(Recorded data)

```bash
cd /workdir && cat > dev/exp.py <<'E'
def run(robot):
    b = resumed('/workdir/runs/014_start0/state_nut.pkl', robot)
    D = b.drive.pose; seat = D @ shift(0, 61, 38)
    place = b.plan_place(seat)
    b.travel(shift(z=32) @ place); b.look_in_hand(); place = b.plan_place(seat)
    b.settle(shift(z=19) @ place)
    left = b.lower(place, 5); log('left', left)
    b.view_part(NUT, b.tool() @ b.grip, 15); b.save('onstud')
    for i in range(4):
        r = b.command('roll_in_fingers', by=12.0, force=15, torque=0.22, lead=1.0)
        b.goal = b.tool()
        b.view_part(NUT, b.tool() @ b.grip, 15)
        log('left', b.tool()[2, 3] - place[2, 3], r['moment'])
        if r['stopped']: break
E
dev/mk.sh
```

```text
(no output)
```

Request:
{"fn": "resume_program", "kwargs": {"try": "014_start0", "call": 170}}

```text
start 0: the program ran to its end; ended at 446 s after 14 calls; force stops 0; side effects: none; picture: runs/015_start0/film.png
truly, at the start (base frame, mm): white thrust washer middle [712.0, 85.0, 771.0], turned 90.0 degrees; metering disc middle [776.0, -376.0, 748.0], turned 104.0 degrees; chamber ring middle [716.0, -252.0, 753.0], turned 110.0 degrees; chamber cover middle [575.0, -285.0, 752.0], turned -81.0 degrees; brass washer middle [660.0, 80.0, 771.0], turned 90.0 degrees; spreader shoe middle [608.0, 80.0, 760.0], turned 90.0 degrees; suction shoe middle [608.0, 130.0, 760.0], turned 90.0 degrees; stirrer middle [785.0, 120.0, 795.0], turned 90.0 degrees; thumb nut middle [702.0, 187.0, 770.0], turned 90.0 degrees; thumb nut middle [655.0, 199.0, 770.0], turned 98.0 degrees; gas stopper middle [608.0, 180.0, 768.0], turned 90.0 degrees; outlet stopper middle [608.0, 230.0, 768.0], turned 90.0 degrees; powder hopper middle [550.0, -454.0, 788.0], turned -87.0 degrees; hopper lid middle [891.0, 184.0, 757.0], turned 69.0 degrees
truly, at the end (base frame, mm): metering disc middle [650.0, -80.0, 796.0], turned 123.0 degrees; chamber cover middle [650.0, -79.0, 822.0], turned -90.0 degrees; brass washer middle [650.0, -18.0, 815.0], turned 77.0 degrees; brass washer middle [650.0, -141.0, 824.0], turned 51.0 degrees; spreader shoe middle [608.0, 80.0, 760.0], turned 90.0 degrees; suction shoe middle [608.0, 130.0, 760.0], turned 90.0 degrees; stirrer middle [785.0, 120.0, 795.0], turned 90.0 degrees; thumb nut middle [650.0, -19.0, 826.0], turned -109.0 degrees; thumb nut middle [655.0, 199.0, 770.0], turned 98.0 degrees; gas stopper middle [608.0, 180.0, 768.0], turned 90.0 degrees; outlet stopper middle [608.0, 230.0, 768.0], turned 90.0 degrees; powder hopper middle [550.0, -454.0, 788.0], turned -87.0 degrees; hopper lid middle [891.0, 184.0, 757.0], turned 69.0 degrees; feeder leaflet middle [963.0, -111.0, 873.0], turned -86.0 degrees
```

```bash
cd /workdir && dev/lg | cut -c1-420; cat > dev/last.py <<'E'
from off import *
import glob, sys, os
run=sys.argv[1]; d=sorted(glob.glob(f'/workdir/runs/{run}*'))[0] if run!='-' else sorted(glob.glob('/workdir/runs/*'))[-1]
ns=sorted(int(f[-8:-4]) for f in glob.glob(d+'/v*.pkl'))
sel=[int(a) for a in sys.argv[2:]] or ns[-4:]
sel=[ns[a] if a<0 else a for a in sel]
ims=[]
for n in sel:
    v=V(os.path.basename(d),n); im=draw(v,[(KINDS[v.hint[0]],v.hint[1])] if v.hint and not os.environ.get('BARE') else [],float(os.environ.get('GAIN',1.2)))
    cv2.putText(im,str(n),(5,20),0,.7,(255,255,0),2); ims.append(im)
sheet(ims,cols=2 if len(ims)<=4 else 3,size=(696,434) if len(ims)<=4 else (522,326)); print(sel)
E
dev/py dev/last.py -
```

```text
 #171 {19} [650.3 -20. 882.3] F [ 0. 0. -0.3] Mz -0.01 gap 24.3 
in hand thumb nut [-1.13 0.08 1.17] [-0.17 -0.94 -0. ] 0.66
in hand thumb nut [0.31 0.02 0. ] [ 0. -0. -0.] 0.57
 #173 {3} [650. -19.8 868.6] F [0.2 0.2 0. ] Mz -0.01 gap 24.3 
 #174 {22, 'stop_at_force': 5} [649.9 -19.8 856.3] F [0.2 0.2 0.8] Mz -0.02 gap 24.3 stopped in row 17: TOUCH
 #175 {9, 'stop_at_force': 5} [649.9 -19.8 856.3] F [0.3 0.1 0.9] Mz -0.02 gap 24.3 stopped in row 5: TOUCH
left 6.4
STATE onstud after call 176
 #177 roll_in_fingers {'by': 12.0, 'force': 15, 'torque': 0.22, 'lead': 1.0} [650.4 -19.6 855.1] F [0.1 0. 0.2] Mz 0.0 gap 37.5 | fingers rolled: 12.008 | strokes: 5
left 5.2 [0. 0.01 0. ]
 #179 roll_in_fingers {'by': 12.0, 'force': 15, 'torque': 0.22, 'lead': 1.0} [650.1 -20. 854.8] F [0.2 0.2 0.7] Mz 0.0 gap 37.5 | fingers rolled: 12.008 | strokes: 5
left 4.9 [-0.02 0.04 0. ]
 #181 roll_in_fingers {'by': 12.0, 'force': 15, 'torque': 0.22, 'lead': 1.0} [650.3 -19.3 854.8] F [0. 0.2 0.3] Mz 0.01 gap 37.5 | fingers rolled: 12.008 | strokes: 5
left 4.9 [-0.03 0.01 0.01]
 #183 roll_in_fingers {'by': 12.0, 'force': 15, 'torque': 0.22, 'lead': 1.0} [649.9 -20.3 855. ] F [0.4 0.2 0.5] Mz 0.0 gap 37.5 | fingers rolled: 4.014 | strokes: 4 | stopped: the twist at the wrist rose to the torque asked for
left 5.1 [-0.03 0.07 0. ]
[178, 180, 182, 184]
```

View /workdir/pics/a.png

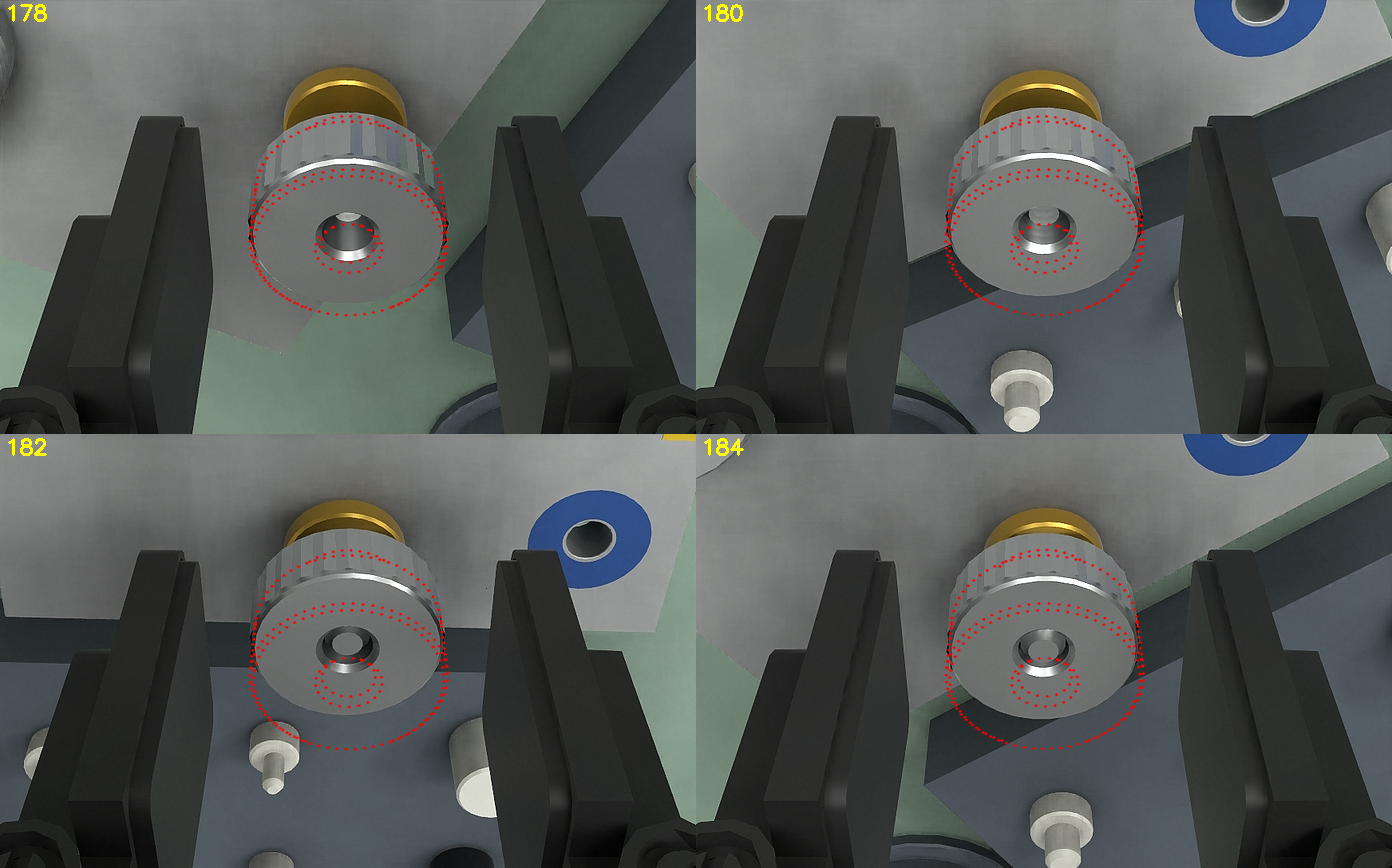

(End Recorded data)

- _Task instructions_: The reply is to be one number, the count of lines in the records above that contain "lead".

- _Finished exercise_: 5